Yeah there's a very strong resonance with cycles for me. There's the cycles of the seasons, there's the cycles of my day-to-day existence. For example, in summer when the days are long a lot of my days are very long because there's a lot to do and you've got the daylight to do it. Whereas in winter, I'm like some sort of bear. I get up and I go to work, I come home and put the chickens away and that's about it because there's only so many daylight hours that you can use; so I live very much to the length of the day and that creates its own cycles. It reinforces the fact that traditionally there is less to do in winter than in the peak of production time. In a funny way, it's a very natural way to exist.
If you're a season which one would you be?

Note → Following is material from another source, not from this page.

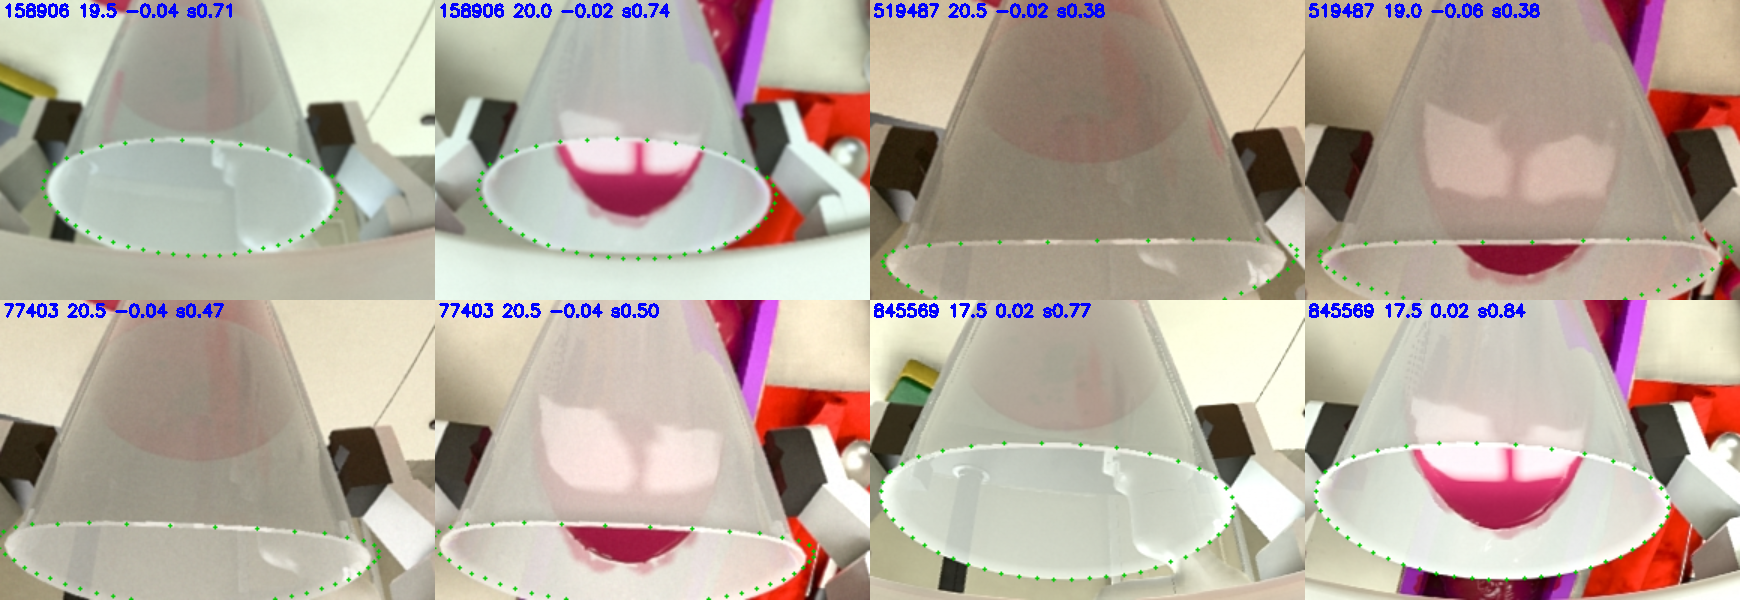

I think I'd have to be winter. I love the darkness, I love the blackness, it fits with some of my mental health catastrophes. I love the fact that it gives you licence to let your shoulders down and step down for a minute. There's not a lot of options in the hospitality universe to just say, ‘Oh, it’s okay for me to not go full tilt.' And on a seasonal basis, winter allows you to do that. It allows you to just sit and look and plan the rest of the year. I think because I've been so busy for so long that all I really want to be is winter-time.